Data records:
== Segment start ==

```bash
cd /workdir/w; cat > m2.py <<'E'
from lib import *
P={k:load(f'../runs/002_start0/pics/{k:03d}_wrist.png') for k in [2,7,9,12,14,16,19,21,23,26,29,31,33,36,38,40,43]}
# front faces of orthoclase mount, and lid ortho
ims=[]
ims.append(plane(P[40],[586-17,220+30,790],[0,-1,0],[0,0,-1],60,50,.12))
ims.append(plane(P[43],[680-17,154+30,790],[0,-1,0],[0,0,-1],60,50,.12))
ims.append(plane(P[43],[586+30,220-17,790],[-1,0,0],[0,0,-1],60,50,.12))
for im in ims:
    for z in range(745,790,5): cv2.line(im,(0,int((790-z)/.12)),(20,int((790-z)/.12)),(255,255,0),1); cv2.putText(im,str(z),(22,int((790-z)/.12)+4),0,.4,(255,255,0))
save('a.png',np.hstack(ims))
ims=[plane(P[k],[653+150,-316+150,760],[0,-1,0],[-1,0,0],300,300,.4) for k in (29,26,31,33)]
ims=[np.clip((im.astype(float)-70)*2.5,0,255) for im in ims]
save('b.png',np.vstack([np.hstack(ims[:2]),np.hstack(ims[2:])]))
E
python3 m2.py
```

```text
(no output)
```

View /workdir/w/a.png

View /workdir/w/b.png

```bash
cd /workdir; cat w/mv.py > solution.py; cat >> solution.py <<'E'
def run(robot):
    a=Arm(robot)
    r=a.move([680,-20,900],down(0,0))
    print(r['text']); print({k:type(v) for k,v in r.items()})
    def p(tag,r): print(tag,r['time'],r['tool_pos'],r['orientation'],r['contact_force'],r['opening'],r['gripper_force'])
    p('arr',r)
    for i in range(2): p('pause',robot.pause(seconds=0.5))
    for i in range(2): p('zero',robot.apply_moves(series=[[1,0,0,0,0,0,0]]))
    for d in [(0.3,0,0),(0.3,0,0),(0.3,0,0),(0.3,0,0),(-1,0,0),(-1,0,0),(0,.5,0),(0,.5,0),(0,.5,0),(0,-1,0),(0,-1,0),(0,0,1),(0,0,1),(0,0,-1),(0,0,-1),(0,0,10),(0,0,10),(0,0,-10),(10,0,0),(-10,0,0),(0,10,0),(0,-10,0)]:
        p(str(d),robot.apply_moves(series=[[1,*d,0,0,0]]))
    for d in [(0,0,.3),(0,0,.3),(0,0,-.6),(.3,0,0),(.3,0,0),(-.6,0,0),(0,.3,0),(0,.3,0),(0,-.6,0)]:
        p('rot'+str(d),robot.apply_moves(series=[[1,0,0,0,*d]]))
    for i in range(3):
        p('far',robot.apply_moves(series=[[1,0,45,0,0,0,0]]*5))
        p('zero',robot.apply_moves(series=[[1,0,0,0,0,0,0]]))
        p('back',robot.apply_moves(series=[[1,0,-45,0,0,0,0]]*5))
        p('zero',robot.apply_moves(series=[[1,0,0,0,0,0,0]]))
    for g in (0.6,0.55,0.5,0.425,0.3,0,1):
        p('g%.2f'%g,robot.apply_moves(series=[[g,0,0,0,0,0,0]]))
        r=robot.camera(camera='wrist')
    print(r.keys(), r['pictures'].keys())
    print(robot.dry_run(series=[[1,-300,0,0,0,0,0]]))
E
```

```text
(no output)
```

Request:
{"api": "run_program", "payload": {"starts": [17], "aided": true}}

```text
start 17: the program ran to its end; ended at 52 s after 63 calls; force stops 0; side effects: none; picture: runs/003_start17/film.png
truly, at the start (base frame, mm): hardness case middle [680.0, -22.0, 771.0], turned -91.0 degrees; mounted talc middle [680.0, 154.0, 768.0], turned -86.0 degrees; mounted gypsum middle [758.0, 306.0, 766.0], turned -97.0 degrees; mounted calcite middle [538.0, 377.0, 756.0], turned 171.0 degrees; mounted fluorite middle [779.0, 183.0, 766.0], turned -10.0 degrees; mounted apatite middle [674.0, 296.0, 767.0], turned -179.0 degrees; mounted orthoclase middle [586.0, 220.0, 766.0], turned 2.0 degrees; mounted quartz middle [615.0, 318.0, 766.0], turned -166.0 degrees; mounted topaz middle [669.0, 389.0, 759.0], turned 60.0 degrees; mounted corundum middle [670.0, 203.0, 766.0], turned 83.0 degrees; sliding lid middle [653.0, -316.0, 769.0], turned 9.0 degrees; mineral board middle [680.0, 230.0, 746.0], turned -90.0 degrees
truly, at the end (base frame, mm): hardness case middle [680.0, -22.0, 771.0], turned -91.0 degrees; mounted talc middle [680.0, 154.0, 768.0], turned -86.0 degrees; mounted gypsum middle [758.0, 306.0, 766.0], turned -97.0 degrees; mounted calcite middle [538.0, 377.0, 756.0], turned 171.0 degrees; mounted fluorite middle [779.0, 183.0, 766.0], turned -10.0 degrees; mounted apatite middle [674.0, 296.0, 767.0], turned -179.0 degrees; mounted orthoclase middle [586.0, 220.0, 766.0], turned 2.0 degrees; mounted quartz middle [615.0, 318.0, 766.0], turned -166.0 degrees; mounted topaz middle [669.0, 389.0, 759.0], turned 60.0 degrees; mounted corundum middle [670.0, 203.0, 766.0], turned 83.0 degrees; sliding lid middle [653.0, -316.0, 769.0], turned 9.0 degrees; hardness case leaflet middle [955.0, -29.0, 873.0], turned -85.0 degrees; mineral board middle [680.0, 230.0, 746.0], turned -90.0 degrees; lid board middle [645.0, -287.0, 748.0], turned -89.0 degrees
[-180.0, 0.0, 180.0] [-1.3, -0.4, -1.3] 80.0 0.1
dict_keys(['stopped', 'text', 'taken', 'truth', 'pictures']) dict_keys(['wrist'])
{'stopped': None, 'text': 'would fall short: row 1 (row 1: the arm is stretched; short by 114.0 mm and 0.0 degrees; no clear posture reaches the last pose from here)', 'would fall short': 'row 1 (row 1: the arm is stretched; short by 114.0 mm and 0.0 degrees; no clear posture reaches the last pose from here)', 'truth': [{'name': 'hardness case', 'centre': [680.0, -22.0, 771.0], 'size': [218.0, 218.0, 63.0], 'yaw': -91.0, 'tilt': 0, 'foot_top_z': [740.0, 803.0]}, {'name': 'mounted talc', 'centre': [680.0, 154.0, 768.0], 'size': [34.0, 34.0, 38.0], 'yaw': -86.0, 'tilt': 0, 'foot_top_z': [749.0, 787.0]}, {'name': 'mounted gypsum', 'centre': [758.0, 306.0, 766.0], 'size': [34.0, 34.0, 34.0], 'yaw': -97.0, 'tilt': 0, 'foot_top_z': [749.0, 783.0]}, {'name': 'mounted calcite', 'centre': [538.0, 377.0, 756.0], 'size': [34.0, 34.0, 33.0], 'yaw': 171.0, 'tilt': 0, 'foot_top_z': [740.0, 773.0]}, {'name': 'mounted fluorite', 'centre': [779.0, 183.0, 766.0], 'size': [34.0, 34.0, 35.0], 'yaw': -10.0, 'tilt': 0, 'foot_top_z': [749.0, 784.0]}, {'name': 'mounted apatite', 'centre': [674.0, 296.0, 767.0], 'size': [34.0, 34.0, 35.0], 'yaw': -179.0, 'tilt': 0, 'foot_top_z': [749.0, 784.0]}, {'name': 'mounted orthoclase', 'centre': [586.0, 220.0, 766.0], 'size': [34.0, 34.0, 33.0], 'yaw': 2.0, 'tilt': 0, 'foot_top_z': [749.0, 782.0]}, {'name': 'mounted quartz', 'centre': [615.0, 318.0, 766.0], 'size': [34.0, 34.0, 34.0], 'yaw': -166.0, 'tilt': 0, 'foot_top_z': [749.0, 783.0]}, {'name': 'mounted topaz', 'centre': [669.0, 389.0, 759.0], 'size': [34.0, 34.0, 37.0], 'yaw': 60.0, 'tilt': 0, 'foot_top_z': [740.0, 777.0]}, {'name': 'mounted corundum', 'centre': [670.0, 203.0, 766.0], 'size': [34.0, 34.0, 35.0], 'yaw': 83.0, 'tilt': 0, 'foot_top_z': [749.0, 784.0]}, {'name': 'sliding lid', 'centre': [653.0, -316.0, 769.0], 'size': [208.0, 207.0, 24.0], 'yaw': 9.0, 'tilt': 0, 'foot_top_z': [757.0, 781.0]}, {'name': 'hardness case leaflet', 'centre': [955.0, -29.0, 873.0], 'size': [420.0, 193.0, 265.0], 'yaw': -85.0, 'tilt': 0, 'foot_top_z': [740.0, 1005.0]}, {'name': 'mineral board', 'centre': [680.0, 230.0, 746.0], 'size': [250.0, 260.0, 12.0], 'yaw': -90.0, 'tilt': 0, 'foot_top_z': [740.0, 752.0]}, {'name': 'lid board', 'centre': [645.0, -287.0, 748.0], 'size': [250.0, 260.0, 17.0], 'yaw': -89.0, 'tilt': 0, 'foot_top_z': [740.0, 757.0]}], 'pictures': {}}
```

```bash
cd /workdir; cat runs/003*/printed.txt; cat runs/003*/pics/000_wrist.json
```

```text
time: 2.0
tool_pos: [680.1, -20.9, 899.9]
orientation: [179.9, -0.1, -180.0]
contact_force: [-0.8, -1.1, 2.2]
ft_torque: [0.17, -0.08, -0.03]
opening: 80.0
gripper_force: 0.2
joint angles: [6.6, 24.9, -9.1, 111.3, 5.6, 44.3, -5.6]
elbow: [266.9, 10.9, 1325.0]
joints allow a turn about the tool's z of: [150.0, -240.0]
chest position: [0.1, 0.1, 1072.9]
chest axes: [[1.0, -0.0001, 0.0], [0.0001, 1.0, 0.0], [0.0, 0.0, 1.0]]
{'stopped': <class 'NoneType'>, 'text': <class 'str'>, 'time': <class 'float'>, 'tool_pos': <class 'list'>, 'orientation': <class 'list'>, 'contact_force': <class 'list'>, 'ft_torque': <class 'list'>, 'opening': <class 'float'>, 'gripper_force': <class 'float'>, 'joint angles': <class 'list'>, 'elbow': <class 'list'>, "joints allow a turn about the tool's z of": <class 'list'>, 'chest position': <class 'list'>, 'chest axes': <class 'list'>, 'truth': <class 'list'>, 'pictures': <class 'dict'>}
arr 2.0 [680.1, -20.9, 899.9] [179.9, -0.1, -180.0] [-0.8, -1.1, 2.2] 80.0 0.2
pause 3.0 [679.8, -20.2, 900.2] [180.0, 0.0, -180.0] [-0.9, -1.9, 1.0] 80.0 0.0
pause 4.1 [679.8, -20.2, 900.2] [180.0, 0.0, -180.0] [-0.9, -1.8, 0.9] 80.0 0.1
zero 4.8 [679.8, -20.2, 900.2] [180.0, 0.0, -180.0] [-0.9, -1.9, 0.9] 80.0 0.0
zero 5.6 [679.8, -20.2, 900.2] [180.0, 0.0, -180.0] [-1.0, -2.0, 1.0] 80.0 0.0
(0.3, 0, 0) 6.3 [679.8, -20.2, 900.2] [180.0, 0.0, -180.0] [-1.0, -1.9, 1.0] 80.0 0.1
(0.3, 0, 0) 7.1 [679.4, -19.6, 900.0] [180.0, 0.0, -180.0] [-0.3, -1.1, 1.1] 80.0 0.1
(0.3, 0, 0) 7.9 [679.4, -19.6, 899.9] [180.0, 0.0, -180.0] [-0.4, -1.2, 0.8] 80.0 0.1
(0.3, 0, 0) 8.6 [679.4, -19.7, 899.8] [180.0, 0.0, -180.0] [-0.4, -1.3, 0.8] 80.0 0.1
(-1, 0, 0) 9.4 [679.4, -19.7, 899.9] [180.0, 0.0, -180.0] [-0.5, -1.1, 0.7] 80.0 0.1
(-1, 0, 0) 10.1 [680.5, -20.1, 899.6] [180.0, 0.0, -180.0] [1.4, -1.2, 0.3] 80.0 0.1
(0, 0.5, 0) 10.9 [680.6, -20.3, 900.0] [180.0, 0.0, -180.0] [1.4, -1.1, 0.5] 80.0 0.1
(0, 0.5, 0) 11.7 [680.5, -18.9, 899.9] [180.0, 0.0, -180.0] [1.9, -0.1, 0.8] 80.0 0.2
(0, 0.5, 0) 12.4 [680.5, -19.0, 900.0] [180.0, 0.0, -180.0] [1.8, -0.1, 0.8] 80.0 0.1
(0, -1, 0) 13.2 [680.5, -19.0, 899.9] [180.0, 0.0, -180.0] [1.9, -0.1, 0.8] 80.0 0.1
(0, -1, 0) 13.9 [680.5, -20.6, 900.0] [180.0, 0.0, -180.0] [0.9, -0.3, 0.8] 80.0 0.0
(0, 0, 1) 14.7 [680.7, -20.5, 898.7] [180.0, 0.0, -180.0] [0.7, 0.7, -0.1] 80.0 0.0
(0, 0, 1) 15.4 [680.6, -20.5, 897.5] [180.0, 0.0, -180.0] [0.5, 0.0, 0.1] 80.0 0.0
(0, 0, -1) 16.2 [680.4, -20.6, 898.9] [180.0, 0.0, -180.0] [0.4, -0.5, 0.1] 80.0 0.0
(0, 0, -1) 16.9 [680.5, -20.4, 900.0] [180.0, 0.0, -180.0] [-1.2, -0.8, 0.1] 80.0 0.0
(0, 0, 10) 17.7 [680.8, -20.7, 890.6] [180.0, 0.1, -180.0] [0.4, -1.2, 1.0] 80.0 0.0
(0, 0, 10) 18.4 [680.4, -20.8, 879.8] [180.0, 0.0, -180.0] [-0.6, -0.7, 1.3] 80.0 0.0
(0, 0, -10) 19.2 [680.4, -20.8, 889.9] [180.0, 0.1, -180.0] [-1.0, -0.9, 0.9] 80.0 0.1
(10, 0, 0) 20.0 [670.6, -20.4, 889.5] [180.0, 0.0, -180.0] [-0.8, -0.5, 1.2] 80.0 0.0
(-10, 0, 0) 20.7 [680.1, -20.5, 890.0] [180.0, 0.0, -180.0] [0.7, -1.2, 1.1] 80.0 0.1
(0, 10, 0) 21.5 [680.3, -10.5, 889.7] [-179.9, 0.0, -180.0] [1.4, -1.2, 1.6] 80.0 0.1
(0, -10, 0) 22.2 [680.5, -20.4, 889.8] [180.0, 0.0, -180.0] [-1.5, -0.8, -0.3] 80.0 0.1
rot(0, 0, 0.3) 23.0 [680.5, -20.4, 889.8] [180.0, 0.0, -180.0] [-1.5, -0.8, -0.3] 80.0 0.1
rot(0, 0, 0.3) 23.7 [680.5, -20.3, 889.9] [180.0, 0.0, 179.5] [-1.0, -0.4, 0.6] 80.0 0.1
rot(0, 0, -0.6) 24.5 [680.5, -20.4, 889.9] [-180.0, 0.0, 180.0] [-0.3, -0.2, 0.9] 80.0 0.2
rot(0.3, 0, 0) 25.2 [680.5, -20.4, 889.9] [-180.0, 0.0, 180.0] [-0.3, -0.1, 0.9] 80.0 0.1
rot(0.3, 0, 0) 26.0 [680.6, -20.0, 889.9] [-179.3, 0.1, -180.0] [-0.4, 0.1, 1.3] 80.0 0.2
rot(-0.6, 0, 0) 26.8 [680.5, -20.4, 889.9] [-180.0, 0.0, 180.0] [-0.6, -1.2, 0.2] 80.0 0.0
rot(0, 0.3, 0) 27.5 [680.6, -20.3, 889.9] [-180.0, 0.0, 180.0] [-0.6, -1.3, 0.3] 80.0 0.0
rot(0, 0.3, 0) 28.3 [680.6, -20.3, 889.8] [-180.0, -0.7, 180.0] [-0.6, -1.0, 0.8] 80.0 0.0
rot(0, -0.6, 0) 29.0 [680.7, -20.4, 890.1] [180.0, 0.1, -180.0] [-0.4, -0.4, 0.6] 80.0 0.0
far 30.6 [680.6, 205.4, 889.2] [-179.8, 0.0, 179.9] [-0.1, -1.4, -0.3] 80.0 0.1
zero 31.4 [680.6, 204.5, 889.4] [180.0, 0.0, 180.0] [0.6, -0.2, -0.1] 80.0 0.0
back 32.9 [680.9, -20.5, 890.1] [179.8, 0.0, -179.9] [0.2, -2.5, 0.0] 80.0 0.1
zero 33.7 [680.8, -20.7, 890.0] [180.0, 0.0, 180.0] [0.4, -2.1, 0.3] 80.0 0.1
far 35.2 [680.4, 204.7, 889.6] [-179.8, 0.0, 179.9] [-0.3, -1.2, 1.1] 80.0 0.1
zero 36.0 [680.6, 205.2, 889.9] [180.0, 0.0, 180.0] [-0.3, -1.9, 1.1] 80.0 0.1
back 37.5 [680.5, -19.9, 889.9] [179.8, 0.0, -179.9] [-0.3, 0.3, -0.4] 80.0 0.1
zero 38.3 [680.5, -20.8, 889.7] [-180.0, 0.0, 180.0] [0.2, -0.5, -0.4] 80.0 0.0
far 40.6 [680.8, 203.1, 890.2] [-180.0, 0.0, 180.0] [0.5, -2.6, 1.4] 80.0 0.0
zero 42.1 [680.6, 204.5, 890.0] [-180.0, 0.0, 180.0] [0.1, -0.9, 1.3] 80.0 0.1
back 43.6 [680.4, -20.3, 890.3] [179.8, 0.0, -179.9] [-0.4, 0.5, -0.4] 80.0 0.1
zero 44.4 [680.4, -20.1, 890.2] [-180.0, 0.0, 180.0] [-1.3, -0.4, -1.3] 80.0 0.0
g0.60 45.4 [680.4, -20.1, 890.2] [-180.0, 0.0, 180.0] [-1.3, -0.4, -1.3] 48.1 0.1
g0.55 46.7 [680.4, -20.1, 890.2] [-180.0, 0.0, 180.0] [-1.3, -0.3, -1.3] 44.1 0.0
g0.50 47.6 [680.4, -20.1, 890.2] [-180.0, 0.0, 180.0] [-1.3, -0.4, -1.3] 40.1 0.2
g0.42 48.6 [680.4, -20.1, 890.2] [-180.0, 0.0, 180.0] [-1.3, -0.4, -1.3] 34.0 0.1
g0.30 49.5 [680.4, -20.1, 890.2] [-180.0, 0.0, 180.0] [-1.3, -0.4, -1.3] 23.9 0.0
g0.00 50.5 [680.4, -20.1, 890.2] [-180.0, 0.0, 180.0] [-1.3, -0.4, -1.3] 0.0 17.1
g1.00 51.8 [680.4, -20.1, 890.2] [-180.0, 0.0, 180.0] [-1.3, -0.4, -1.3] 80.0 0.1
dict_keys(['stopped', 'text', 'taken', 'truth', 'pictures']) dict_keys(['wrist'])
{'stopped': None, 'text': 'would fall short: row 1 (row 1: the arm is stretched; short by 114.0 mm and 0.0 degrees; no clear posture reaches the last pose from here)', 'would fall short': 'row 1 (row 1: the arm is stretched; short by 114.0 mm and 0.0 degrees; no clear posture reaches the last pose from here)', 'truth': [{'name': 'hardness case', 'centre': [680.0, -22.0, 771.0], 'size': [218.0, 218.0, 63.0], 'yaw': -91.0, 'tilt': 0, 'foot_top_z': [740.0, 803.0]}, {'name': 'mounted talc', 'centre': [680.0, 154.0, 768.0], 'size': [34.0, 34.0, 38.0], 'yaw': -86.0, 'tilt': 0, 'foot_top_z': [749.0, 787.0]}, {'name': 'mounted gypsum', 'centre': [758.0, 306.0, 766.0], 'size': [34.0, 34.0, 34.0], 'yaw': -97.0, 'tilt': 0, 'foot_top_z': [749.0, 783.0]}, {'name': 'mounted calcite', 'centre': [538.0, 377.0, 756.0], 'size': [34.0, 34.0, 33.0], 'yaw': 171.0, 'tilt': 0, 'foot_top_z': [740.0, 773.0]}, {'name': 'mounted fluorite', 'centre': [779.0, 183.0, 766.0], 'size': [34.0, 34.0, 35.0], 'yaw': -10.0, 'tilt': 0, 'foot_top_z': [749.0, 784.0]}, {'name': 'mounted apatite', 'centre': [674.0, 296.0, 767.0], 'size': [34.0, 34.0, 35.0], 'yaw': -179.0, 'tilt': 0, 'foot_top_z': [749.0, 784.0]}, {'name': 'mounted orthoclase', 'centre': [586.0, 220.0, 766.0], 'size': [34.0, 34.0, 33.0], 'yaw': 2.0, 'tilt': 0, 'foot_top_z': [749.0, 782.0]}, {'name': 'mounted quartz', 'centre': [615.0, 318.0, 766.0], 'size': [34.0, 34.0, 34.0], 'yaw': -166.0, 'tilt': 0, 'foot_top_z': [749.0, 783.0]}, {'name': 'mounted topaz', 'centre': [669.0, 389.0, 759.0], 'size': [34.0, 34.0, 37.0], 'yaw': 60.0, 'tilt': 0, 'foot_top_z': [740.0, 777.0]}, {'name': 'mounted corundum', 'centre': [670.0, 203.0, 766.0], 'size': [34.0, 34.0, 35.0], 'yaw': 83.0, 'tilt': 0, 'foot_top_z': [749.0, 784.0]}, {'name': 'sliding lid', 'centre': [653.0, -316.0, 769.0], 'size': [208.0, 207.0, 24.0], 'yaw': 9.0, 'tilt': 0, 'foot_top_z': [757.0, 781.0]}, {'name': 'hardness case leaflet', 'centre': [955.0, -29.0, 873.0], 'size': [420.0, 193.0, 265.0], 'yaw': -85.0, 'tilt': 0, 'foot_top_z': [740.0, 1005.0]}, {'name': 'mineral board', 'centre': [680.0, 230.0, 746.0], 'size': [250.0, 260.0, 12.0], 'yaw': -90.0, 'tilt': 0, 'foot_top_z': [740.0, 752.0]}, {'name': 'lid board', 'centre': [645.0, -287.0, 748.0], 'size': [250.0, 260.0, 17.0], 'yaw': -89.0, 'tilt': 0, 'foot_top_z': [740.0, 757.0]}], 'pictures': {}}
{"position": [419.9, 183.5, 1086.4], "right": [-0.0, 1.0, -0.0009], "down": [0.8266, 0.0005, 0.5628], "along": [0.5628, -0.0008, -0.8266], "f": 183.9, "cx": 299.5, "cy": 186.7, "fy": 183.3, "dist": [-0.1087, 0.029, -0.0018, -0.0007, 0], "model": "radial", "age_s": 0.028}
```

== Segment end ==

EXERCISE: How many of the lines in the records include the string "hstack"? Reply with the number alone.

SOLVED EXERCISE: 2